Вышли из кабинета почти сразу же — Огарков, Соколов, Ивашутин. С ними были начальник Главного оперативного управления Генерального штаба, генерал-полковник Варенников Валентин Иванович и начальник десятого управления Генерального штаба генерал-полковник Зотов Николай Александрович. Из высших офицеров генерального штаба не хватало только заместителя начальника генштаба, генерала армии Ахромеева и главкома сухопутных войск генерала армии Павловского. Ахромееву в этих стенах не доверяли, знали что это протеже министра Устинова и все о чем сказано при нем немедленно узнает и Устинов. Павловский же был в Афганистане, в служебной командировке.
Было видно, что Огарков, Варенников, Зотов и Иванов собирались куда то ехать, вышли уже одетыми. Соколов моментально заметил Горина среди прочих просителей.
— Генерал-майор… вас ищут уже больше часа
— Виноват! — вытянулся Горин
— Уже неважно. Если вы здесь — поедете с нами. Партийный билет с собой?
— Так точно.
— Фамилия!? — вклинился в разговор начальник генерального штаба
— Горин Владимир Владимирович, генерал-майор, Главное разведывательное управление, товарищ маршал!
Маршал Огарков повернулся к своему адъютанту.
— Закажи еще один пропуск в Кремль. Пусть как хотят выписывают. Но чтобы когда мы приедем — пропуск на вахте был…
Тронулись в путь — короткий путь, пешком можно пройти было на трех машинах. Маршал Соколов поехал на своей Чайке один, во вторую Чайку сели Огарков, Зотов и Варенников, в третью. — Ивашутин и Горин. Небольшая кавалькада, с трудом развернувшись в тесноте проулка, тронулась к Кремлю…
— Петр Иванович что происходит? — негромко спросил Горин
Ивашутин провел ладонью по волосам, так как будто у него не было не было расчески
— Заварил кашу… теперь не расхлебаем… — сказал он, будто в происходящем в Афганистане был виноват лично Горин — и крепко, по-деревенски выругался…
Кремль не менялся. Все та же торжественная тишина, все те же красные дорожки в коридорах, все те же парные наряды — сотрудник госбезопасности, а напротив него равный ему по званию армейский офицер. Только и в Кремле сейчас отчетливо витало ощущение чего-то серьезного, чего то такого что может изменить жизнь страны на поколение вперед. Н зная как другие — генерал Горин это чувствовал. Этакое предчувствие беды…
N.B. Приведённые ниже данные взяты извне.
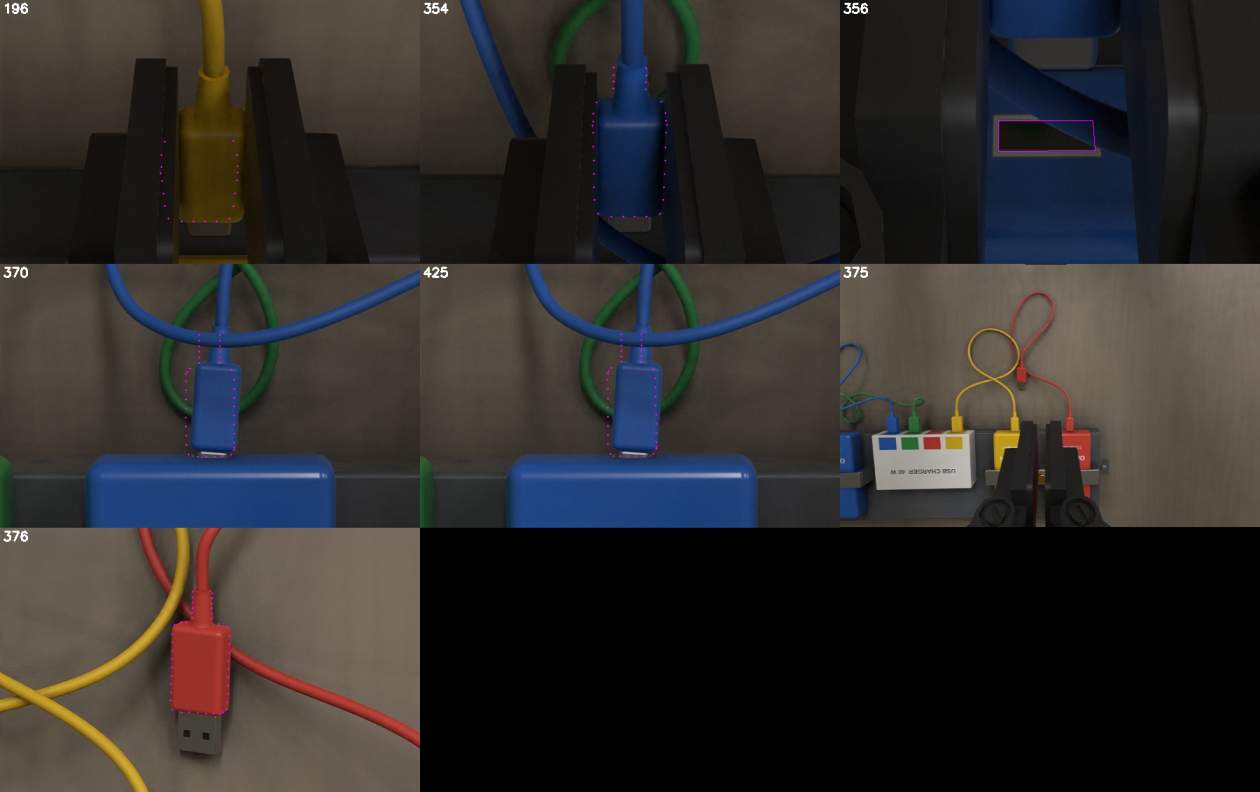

Их ждали на втором этаже, за дверью без таблички с именем. За ней оказалась приемная — очень большая, размером побольше чем иной начальственный кабинет, обставленная в подлинном духе соцреализма — карельская береза на стенах и жесткие канцелярские стулья для ожидающих. Ожидающих уже было пятеро или шестеро — среди них Горин знал только одного человека. Генерал-полковник Крючков, начальник Первого главного управления КГБ СССР. Мрачный, в черном костюме, белой рубашке и в черном галстуке, в очках в дешевой оправе, он сидел с таким видом, будто проглотил школьную указку. Никого другого Горин не знал, все были штатские.
В начальственный кабинет зашли без доклада Огарков и Соколов, чуть позже вызвали Ивашутина. Варенников и Зотов остались сидеть вместе со всеми, дожидаться вызова — видимо их взяли с собой на случай, если вопросы пойдут совсем уж конкретные и нужно будет мнение узких специалистов. Но время шло — а их не вызывали. Варенников и Зотов смотрели на Горина с любопытством, как на единственного военного, но ни тот ни другой разговор завязать не пытались. Да и не о чем было особо разговаривать…
Совещание закончилось через час с лишним. Первым вышел из кабинета Андропов — какой-то осунувшийся, совсем полысевший, с желтоватым цветом лица (Горин отметил про себя что слухи о проблемах с почками у Председателя КГБ не лишены оснований). Ни с кем не заговаривая, сделав какой-то неопределенный знак рукой он быстро прошел к выходу, за ним поднялись со своих мест трое, в том числе и Крючков.
За Андроповым появились и все остальные, в том числе Огарков, Соколов и Ивашутин. Обособившись от всех остальных — видимо тут были люди из Международного отдела ЦК, Горин узнал одного из вышедших, похожего на профессора, с благородной сединой, в очках. Ростислав Ульяновский, ученый-востоковед, заместитель Заведующего Международным отделом ЦК — генералы быстро пошли на выход, к машинам…
— Товарищ генерал-майор! — раздалось за спиной, когда все уже вышли из здания ЦК к машинам
Никого другого с таким званием здесь не было. Генерал-майор Горин обернулся, посмотрел на Соколова
— Прошу! — Соколов указал на подкатившую Чайку
Спиной чувствуя скрестившиеся на нем взгляды, генерал-майор Горин прошел к Чайке…
Прошли Боровицкие ворота, пересекли площадь. Маршал Соколов опустил прозрачную перегородку, отделяющую пассажирский салон от водительского отсека
— Павел, на Ходынку, к зданию ГРУ. Подвезем человека…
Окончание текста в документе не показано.